Contributions from owners
Contributions to an entity from its owners are usually
made in the form of cash, in consideration for shares
issued by the entity. Contributions by a parent
to a subsidiary may however take other forms, such
as the contribution of non-monetary assets, for
example property, plant and equipment or another
entity, or the provision of services or interest-free
loans. Contributions from the owner that increase
its investment in the entity should be distinguished
from transfers that arise from trading activities
in the normal course of business [IAS1R.96-98] .
IFRS do not provide conceptual guidance about the
nature and characteristics of contributions from
owners. Contributions from owners are usually economic
benefits, given to a subsidiary by a parent or shareholder,
that are non-reciprocal in nature. Non-reciprocal
transfers are assets or services given, or liabilities
forgiven, without the transferee being obliged to
give something of benefit in exchange. A reciprocal
transfer such as the sale of goods and services
usually gives rise to a present obligation on the
part of the transferee to provide a benefit in return
for the benefit received. Reciprocal transfers usually
result from trading activities.
Distributions to owners
Distributions by an entity to its owners are usually
made in the form of dividends or a return of capital,
for example a share buyback. Distributions to owners
are made at the discretion of an entity's directors
and are often influenced by legal requirements.
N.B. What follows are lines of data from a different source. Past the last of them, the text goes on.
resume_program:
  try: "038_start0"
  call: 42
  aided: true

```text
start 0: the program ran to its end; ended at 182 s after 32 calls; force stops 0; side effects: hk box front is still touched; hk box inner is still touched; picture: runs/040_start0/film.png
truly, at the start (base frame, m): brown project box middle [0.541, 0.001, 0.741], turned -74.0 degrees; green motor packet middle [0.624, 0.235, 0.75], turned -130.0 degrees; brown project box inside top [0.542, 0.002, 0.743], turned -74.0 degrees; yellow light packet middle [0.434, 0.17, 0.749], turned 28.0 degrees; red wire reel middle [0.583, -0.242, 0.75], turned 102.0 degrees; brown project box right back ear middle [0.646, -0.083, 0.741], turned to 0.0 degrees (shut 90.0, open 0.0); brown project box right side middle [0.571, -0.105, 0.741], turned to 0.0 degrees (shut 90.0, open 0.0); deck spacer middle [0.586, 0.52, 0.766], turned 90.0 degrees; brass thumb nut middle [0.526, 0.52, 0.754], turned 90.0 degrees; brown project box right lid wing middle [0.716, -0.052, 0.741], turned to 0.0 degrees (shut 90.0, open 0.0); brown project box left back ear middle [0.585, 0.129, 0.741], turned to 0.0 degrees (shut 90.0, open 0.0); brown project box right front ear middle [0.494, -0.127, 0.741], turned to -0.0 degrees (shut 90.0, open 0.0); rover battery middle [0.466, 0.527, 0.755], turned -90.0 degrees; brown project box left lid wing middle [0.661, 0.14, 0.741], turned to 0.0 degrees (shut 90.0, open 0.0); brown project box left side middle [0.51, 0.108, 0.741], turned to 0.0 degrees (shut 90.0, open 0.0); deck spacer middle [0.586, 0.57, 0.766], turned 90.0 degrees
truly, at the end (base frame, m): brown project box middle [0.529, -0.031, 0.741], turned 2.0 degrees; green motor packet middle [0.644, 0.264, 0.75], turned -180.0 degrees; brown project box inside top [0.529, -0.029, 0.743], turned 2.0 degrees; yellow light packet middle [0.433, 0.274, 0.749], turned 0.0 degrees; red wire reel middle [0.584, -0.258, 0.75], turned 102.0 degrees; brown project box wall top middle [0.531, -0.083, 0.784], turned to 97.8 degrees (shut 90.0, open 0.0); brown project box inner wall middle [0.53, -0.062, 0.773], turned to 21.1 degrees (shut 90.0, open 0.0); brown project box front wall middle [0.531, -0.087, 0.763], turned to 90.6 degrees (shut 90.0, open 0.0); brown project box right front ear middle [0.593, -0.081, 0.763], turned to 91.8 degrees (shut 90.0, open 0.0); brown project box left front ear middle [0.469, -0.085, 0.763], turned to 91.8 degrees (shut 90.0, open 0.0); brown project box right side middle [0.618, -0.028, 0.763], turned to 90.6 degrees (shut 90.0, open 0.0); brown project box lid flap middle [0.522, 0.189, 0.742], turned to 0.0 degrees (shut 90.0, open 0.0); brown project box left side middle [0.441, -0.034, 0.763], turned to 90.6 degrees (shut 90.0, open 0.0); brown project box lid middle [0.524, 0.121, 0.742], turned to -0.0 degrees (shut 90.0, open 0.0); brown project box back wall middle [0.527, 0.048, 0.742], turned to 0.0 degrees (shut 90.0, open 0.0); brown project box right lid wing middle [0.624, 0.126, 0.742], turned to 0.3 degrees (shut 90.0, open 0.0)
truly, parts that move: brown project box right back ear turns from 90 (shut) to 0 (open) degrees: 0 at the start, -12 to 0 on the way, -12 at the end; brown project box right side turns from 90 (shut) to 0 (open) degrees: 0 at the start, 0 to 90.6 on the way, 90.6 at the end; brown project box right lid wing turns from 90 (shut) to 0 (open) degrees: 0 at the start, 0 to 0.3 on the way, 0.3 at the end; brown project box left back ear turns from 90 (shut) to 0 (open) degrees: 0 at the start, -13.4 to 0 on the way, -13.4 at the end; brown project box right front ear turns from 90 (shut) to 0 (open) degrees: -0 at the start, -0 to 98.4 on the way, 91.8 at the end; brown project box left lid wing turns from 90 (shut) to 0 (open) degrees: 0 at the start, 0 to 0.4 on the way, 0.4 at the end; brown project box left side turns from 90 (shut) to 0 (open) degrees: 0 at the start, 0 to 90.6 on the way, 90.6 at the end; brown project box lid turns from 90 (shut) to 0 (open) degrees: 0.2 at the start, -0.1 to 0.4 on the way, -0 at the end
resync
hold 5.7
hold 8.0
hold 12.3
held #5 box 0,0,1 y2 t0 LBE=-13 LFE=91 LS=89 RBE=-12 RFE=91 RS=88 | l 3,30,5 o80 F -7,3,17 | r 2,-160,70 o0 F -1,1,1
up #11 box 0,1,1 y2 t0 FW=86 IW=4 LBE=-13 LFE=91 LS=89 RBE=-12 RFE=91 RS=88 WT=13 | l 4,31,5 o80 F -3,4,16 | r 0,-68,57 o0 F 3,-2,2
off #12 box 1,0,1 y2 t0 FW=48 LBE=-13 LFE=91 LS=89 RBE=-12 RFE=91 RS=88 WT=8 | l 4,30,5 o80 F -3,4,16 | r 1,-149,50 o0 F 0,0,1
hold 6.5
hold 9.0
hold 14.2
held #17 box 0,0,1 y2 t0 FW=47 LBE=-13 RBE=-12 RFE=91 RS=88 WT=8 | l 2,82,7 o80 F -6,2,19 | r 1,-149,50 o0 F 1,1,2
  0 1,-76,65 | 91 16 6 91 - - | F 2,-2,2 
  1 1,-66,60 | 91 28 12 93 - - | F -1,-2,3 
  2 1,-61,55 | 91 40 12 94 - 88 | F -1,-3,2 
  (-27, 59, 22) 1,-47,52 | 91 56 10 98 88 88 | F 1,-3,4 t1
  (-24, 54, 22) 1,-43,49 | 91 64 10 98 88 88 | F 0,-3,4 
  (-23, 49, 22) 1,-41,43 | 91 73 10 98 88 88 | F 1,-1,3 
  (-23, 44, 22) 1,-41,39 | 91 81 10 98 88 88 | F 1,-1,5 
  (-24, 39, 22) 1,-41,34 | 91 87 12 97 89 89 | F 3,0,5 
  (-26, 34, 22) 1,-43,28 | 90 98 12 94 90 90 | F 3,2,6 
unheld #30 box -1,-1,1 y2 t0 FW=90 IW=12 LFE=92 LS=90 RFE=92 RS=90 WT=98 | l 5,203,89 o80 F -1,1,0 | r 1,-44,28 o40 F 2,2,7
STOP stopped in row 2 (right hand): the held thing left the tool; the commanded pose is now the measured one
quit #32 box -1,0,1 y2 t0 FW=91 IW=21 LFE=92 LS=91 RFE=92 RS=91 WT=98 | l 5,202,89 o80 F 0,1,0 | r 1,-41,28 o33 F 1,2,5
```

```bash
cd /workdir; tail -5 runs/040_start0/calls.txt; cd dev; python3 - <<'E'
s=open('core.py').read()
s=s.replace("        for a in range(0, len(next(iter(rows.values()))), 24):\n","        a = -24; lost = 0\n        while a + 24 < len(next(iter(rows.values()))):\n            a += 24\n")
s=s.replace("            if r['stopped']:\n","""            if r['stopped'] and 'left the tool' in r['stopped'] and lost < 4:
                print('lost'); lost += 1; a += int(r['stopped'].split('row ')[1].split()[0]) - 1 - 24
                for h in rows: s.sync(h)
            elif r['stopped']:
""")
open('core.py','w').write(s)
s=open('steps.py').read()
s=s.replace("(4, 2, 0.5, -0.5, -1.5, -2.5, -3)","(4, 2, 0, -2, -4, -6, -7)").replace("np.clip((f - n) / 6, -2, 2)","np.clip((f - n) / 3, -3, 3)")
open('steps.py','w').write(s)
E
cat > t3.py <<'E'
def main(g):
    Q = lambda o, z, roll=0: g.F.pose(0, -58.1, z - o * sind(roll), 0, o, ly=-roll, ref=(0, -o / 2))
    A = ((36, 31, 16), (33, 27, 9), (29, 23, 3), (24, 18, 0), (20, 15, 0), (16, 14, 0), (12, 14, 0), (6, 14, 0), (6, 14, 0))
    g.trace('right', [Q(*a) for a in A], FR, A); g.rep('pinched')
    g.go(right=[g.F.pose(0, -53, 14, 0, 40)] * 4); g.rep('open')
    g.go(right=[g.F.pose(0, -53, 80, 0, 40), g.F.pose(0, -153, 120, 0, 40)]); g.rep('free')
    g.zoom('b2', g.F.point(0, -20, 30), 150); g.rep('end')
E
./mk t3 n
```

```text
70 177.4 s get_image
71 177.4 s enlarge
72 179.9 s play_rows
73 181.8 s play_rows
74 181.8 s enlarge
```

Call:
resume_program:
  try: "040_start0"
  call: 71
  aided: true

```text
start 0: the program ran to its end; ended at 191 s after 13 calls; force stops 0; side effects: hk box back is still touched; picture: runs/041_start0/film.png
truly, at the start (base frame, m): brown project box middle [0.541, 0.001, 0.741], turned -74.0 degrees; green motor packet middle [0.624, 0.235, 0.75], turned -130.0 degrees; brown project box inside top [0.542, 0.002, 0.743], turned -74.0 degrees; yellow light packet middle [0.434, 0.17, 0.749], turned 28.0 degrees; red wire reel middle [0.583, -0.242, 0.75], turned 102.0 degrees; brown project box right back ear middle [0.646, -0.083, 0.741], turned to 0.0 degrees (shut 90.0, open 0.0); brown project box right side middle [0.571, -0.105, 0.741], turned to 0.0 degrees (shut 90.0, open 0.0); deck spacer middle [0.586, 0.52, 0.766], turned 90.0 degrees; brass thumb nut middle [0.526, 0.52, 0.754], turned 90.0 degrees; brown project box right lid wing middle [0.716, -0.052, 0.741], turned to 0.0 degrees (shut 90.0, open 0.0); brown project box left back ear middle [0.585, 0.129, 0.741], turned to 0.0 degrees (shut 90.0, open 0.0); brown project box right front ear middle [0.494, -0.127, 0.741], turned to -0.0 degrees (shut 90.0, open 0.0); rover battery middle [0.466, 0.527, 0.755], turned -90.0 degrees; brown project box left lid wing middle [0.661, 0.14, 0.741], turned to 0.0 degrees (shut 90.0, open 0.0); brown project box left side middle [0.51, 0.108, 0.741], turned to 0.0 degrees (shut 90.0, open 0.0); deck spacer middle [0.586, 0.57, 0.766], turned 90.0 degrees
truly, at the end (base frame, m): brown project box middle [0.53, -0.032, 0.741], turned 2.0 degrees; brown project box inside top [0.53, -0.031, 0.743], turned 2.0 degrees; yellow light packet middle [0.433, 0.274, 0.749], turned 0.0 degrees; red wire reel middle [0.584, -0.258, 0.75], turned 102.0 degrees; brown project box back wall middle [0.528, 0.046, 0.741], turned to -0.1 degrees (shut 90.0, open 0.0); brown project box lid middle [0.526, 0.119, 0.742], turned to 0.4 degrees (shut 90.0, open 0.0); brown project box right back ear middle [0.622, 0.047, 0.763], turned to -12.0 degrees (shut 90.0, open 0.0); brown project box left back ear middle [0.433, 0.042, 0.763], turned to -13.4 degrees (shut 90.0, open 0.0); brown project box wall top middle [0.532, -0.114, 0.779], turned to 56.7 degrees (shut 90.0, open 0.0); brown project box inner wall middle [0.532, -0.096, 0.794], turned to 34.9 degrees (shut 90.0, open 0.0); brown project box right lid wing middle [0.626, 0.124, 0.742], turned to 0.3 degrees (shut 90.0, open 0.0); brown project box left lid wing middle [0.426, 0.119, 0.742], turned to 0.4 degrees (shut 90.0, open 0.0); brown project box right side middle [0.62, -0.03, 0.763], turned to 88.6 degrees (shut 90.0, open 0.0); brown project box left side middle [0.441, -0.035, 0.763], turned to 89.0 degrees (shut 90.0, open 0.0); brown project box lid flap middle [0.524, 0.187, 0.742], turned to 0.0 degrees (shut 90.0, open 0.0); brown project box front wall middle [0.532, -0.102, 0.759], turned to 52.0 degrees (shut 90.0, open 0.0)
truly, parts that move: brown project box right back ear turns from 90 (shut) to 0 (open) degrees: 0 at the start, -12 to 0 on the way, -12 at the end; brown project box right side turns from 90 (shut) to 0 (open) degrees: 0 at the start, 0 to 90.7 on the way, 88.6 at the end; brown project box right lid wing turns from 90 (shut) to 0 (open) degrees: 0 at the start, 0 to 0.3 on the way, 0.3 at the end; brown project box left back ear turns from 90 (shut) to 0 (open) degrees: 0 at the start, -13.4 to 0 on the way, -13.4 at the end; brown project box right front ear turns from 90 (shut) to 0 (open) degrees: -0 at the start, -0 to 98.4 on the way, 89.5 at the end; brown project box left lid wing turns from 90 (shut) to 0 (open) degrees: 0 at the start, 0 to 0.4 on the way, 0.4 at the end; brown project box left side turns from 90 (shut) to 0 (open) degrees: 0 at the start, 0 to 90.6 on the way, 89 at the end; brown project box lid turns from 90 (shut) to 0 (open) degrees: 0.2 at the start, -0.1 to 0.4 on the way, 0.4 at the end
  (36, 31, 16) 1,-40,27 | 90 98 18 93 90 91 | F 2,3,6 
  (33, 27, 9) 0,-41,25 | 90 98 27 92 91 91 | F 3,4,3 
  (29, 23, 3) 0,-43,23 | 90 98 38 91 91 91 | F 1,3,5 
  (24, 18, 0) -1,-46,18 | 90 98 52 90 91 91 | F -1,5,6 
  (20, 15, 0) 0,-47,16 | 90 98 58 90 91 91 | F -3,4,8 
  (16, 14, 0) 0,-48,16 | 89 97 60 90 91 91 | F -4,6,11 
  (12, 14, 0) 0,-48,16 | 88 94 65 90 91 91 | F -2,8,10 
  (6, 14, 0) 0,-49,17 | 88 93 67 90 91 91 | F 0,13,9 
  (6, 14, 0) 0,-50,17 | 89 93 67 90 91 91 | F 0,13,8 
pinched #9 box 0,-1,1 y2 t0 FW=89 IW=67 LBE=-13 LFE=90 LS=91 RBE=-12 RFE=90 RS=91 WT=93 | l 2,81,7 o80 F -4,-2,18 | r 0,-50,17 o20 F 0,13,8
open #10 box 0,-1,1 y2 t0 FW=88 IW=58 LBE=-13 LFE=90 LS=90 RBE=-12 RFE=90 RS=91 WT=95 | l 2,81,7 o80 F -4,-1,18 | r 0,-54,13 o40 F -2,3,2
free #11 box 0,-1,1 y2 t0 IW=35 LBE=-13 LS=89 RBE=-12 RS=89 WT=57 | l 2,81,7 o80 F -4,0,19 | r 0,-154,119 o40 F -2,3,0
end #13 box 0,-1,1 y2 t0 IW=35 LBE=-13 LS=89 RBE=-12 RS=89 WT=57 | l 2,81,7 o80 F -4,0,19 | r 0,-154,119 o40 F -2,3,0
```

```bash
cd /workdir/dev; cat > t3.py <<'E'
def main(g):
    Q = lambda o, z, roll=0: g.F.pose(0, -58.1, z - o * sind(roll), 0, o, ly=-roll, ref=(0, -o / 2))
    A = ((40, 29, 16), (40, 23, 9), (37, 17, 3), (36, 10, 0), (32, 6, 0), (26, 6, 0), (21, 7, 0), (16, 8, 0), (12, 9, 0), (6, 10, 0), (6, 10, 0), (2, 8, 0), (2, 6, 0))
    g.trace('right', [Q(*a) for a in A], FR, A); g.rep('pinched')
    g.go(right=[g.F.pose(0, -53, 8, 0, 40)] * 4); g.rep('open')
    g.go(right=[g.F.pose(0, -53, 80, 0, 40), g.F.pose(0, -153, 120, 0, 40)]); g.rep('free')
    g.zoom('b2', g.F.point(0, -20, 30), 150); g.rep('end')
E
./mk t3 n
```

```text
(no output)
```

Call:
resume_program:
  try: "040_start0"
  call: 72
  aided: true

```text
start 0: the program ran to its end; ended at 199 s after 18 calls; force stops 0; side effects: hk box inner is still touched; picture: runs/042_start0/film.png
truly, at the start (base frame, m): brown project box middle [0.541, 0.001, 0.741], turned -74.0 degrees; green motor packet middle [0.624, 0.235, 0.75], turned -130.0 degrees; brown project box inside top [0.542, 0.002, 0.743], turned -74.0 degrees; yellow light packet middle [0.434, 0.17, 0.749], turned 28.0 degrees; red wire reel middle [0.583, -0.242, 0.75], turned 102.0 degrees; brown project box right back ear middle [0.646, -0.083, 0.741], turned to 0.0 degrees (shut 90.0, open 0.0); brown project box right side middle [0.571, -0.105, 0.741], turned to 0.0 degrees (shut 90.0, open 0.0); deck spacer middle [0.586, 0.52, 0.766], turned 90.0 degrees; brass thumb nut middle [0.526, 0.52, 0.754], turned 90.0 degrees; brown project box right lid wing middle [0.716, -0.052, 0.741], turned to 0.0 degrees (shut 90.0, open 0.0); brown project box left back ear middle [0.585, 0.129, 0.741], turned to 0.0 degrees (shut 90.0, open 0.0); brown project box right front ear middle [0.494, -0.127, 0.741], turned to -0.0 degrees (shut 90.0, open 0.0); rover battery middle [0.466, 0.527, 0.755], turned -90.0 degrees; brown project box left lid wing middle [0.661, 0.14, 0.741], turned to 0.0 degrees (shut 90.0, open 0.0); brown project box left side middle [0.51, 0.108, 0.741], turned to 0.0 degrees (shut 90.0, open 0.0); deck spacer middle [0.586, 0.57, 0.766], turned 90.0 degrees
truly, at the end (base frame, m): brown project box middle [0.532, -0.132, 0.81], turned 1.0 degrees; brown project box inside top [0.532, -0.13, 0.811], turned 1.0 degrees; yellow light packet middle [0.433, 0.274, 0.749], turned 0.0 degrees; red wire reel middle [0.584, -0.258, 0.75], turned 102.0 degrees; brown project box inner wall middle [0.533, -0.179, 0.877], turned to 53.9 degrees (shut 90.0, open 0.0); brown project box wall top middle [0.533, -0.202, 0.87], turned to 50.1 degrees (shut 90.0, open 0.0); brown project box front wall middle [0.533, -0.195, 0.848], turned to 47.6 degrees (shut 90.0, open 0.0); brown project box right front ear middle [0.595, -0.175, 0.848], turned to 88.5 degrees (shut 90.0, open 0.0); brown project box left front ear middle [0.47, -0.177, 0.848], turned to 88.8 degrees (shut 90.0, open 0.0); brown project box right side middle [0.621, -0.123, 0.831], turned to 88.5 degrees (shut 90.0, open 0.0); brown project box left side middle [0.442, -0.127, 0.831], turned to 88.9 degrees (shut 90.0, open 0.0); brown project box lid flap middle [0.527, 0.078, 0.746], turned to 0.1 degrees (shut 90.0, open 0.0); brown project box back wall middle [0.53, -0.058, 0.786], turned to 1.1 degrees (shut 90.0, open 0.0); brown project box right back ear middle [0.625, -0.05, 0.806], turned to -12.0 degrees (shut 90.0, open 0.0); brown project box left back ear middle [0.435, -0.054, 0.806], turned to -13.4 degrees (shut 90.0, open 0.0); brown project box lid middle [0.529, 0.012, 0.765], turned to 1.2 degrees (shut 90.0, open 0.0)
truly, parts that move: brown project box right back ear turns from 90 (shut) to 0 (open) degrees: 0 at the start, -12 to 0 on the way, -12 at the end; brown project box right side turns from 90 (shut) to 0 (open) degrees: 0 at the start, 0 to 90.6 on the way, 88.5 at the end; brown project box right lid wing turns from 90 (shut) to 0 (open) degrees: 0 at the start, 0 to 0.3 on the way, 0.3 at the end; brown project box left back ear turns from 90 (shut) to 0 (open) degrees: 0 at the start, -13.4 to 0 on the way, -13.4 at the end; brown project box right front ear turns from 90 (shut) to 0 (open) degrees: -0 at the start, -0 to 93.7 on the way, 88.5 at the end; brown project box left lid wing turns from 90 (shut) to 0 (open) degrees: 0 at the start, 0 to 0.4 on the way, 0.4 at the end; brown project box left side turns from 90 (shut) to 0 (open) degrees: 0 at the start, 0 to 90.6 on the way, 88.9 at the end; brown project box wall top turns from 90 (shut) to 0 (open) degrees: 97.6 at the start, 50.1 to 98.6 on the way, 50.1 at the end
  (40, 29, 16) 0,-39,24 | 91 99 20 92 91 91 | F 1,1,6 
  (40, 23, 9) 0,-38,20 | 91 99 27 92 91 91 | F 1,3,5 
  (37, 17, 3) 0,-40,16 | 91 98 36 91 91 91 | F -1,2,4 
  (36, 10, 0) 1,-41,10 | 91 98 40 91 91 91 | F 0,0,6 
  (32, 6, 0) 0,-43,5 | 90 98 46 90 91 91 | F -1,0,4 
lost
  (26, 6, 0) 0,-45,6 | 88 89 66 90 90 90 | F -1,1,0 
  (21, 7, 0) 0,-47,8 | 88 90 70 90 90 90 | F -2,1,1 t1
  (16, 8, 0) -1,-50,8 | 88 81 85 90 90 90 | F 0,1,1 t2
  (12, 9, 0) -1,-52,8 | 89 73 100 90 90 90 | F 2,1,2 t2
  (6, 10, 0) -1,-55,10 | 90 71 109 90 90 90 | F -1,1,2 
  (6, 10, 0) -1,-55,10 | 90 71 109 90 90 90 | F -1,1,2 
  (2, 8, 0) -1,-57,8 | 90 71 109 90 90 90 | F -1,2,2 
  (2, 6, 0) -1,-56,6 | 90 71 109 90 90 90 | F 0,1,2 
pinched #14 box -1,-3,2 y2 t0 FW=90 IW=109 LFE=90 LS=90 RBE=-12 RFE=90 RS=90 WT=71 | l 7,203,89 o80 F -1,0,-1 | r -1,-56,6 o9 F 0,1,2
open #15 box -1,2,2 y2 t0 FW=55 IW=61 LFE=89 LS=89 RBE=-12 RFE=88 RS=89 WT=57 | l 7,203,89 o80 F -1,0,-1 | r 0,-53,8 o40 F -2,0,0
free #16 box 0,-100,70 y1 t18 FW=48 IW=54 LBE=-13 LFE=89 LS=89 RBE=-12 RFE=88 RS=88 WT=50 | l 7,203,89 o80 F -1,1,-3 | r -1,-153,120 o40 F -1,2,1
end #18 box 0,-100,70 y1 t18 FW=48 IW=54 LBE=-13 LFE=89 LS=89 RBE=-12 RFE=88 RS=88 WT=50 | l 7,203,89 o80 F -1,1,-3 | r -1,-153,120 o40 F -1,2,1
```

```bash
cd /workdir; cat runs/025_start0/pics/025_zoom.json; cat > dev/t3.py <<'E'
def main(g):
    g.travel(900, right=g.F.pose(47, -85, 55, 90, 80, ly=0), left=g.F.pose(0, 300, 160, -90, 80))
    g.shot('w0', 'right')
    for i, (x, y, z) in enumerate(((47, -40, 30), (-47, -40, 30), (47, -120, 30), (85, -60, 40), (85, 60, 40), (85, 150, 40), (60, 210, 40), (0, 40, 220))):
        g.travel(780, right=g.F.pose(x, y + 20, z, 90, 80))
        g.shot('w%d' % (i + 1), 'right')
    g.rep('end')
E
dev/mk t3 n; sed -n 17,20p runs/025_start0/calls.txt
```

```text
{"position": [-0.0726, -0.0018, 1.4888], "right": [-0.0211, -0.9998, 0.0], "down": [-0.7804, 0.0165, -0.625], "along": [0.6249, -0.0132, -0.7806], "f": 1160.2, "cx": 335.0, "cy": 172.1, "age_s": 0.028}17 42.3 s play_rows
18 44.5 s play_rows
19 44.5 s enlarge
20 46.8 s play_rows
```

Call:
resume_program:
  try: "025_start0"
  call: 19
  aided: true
Like contributions, distributions by a subsidiary
to its parent may take other forms. The principles
of reciprocity, outlined above, should be applied
to determine whether the transfer is a distribution
that the subsidiary should recognise as a reduction
of equity, or one that represents the cost of trading
activities.
Reserves
The creation and use of reserves is often influenced
by legal as well as accounting requirements. Legal
requirements may restrict an entity's ability to
make distributions from specific reserves to its
owners [F.66].
Reserves will usually include: retained earnings;
asset revaluation reserve; fair value reserve arising
from the effect of adopting new IFRS and the subsequent
remeasurement of certain financial instruments,
and a foreign currency translation reserve .
Measurement

Initial measurement of equity instruments reflects
the net proceeds from issue, defined as the fair
value of the consideration received, net of the
costs of the equity transaction. Equity instruments
are not re-measured following initial recognition
[F.67].
The measurement of reserves is the result of the
re-measurement of assets and liabilities and an
entity's retained earnings [F.67].
Presentation and disclosure

Specific guidance is given throughout IFRS about the
presentation and disclosure of specific classes of
equity.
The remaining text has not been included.